At some moment, we got to the demand "Lidovky [a dissident's newspaper at that time" have to be liberated. Comrade Morávková said: "Kids, we can't include this sentence. If you liberated Lidovky, you could very well allow Nazi newspapers, too!" – I, somewhat affected by the daily listening to Radio Free Europe, responded: "Dear Miss Morávková, the ideology of your Rudé Právo [communist daily, Red Right or Red Law] is comparable to the fascist ideology!" Of course, she got angry, "I am a communist party member and you insulted me", and I was expelled. Some guys slapped me on the back for my courage. The Velvet Revolution was very fast and I believe that within days, what I said was common mainstream wisdom.

But I am saying these things because of the new twist. By defending Lidovky, a dissidents' newspaper, I helped to create something that grew into a new pro-totalitarian monster. Lidovky became the main daily written and read by the Prague Café, the mindlessly PC, pro-EU, globalist SJWs. And look what they're doing to me personally these days. I was one of the people who struggled hard to save their necks when it made sense. And they became another Rudé Právo.

They became another Rudé Právo because they also attack, either explicitly or in between the lines, everybody who doesn't have the "right" opinion about any social or political question. And just like communists did, they use the adjective "progressive" for the only allowed political opinions. Everything that is positively correlated with "progressive" is described by "nice" words such as "playful" or "applause" and everything that is negatively correlated with "progressive" is described by "damning" words such as "pressure". And it's totally clear that the writers expect all their readers to mindlessly copy these appraisals.

Sorry, new comrades in Lidovky, but you can't rationally and meaningful debate and solve problems in a democratic society if you have this attitude or if you "color" every single sentence with this kids of idiotic propaganda. "Pressure" may sound like a bad word to you but it's really a neutral thing – the spatial-spatial components of the stress-energy tensor \(T_{ij}\) (I am sure that 99% of you, SJWs, have no idea what it means).

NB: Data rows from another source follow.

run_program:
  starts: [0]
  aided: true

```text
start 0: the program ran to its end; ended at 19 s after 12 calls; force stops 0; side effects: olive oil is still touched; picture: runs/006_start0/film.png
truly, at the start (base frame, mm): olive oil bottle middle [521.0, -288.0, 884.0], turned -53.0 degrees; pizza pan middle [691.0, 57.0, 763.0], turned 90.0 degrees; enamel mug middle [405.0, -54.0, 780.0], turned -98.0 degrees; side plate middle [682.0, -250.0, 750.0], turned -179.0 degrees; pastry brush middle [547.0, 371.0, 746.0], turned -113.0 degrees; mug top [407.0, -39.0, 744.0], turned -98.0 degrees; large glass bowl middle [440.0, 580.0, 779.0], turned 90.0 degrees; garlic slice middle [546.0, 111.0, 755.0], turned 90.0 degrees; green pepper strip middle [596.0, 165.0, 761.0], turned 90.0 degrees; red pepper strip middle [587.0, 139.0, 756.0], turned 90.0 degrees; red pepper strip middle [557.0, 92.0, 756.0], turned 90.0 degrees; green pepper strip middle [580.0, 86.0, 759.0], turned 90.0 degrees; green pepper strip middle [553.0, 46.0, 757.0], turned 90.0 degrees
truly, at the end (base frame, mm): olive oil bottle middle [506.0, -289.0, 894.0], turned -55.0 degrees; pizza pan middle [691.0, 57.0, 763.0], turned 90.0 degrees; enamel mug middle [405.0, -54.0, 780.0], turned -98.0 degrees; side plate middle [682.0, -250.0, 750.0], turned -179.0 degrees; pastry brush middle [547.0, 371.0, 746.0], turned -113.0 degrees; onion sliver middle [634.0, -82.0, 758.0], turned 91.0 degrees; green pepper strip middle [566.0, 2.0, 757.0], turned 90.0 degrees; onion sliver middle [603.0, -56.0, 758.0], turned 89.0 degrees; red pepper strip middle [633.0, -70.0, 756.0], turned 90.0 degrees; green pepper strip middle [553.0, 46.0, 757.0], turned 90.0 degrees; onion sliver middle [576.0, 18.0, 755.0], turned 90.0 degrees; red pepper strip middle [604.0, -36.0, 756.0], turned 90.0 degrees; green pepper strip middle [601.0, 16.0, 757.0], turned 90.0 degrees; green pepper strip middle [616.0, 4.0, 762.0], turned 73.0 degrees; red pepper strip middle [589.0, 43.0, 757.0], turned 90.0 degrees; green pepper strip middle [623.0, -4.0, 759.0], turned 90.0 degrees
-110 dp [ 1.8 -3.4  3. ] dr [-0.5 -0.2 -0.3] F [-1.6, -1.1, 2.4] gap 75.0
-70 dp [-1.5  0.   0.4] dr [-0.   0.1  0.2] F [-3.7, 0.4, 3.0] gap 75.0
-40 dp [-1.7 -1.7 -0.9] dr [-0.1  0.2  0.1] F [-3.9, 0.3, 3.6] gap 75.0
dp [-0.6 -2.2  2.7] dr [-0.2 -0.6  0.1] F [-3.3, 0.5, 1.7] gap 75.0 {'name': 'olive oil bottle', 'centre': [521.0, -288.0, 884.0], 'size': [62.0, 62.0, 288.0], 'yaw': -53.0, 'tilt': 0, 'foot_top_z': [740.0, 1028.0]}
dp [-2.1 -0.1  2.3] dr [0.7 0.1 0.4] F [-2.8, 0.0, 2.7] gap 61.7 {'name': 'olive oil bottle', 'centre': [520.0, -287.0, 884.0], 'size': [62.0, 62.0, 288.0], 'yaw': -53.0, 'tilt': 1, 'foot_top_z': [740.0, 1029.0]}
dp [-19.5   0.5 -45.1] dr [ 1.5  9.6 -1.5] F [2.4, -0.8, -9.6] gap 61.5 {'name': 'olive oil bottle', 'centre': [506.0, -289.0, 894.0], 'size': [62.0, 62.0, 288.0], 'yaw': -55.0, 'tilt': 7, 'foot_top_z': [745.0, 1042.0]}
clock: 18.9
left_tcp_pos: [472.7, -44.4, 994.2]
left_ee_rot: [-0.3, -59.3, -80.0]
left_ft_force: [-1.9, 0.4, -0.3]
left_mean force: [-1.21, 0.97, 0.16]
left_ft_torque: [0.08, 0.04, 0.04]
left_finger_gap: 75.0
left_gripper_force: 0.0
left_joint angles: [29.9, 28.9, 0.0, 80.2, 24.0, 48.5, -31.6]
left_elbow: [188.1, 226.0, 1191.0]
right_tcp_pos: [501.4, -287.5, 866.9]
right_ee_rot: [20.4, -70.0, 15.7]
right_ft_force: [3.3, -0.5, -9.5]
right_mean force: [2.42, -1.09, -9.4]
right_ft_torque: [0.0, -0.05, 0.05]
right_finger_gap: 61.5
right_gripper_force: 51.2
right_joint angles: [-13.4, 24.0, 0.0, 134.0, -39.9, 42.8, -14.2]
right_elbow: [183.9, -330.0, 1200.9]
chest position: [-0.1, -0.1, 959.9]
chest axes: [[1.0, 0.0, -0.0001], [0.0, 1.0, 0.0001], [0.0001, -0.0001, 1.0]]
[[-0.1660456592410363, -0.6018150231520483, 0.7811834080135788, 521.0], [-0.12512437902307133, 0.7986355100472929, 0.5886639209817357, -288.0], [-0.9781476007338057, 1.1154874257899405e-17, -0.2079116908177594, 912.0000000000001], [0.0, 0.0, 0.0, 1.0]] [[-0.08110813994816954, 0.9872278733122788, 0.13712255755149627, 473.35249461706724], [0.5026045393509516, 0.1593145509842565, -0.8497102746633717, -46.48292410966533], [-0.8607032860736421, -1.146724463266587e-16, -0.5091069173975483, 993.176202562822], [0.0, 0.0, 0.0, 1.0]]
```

Pressure in the physical sense has various values at different places and in different moments, and even the "metaphorical" pressures in the real life are variable and may have good or bad implications. If you're using the word "pressure" as a slur, you're crippling the quality of any discussion about difficult matters. And if your readers are enough to immediately conclude that "something is bad" because it was linked to the word "pressure" in Lidovky, they're brainwashed idiots (or what is the politically correct synonym? You don't have any, do you?) who can't contribute to a meaningless discussion and policymaking in a democracy.